Corebridge, Equitable agree $22 billion merger

Move will create a $1.5 trillion platform

Corebridge, Equitable agree $22 billion merger

Mergers & Acquisitions

By Camille Joyce Lisay

Corebridge Financial and Equitable Holdings have agreed to combine in an all-stock merger valued at approximately $22 billion, creating one of the largest US-based retirement, life insurance, and asset management platforms.

The transaction, announced jointly by the two companies, will bring together their respective businesses to form a combined entity serving more than 12 million customers, with approximately $1.5 trillion in assets under management and administration. The deal has been approved by the boards of both companies and is expected to close by the end of 2026, subject to regulatory and shareholder approvals.

Under the terms of the agreement, Corebridge shareholders will own around 51% of the combined company, while Equitable shareholders will hold approximately 49%. Upon completion, the merged entity will operate under the Equitable name and continue trading on the New York Stock Exchange under the ticker “EQH”.

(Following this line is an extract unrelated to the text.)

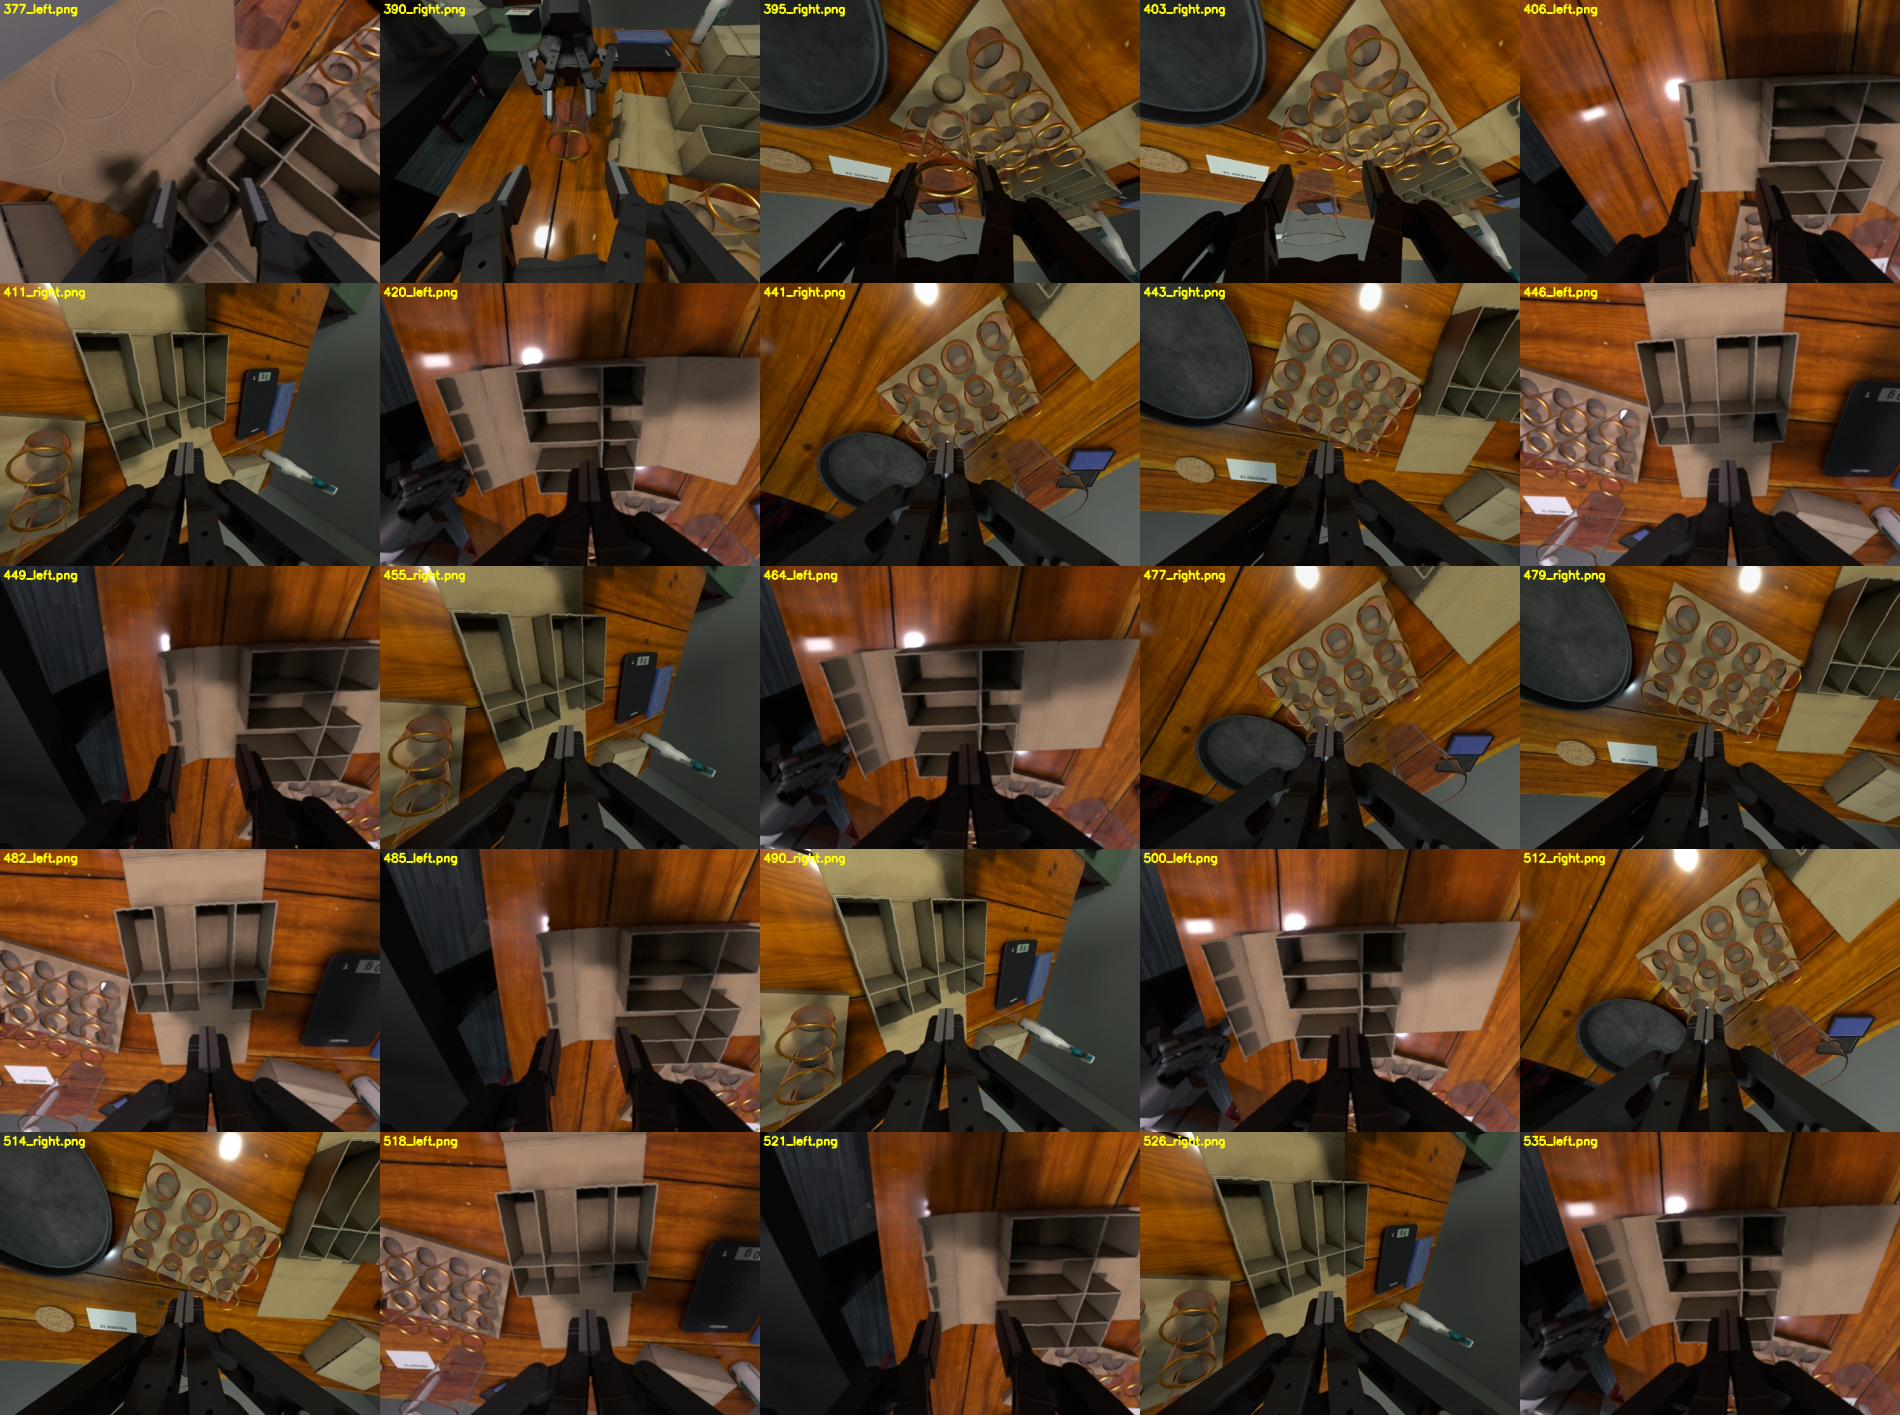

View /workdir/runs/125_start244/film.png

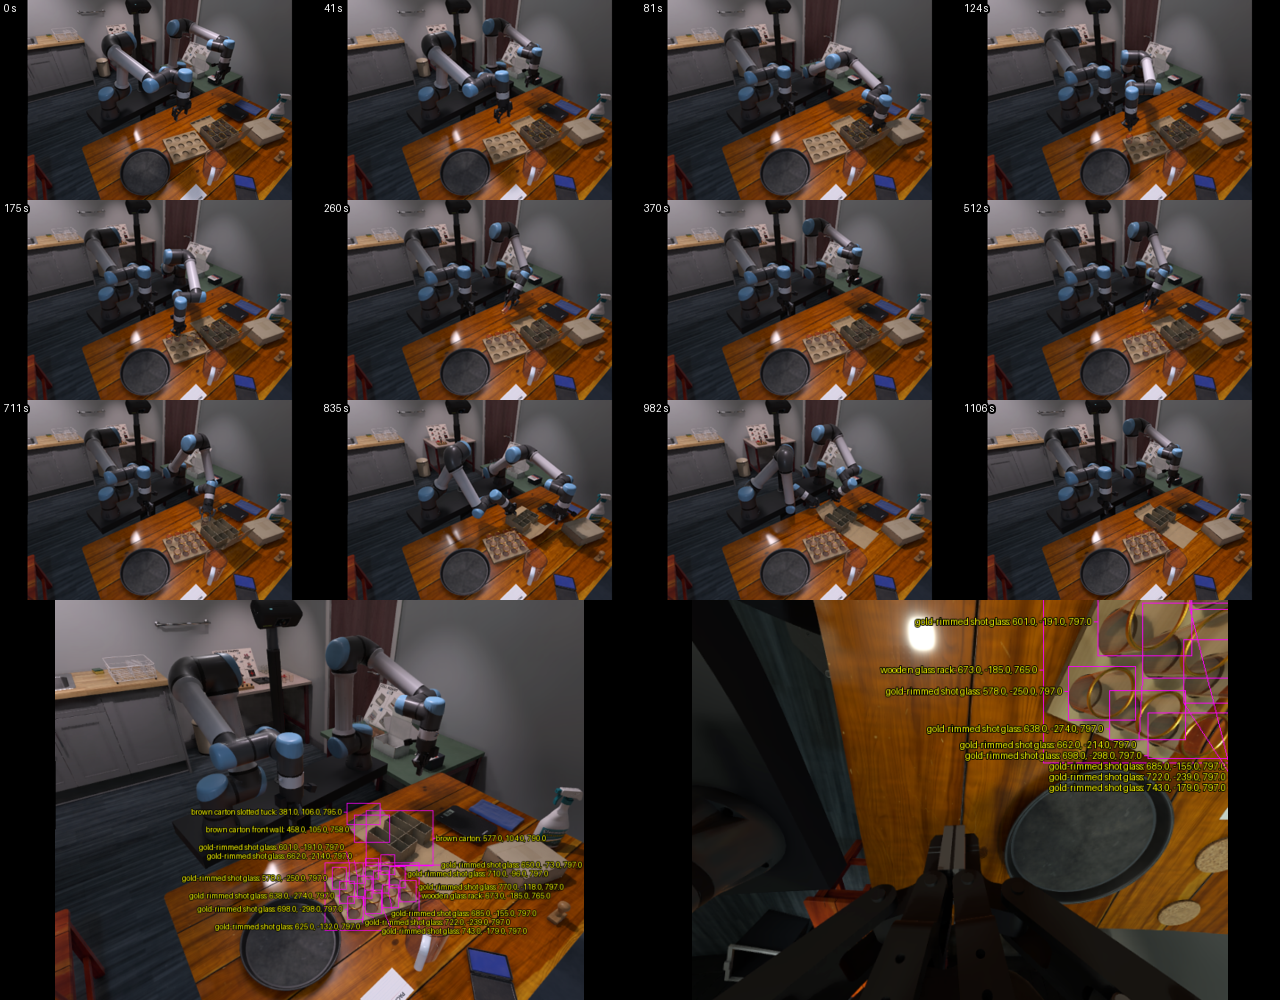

The combined business will span multiple segments, including individual and group retirement, life insurance, institutional markets, asset management, and wealth management. The merger is intended to enhance distribution capabilities, diversify revenue streams, and strengthen the companies’ overall market position.

Financially, the combined company is expected to generate more than $5 billion in operating earnings and over $4 billion in cash flow, based on projections that include anticipated synergies.

The companies estimate that the transaction will be immediately accretive to earnings per share and cash generation, with accretion exceeding 10% by 2028. More than $500 million in annual run-rate synergies are expected by that time, primarily from operational consolidation and efficiencies.

The merger will also integrate Equitable’s majority-owned asset manager, AllianceBernstein, into the broader platform. The combined entity expects to shift more than $100 billion of Corebridge assets to AllianceBernstein over time, expanding asset origination and investment capabilities.

From a capital perspective, the merged company will have a combined shareholders’ equity exceeding $30 billion, with a pro forma leverage ratio of approximately 26%. Both companies bring strong capital positions, with risk-based capital ratios above 400% at year-end 2025.

Leadership of the combined entity will include executives from both organisations, with the headquarters to be based in Houston, Texas.

The transaction represents a significant consolidation in the US insurance and asset management sector, bringing together two established firms with complementary capabilities across retirement and wealth solutions.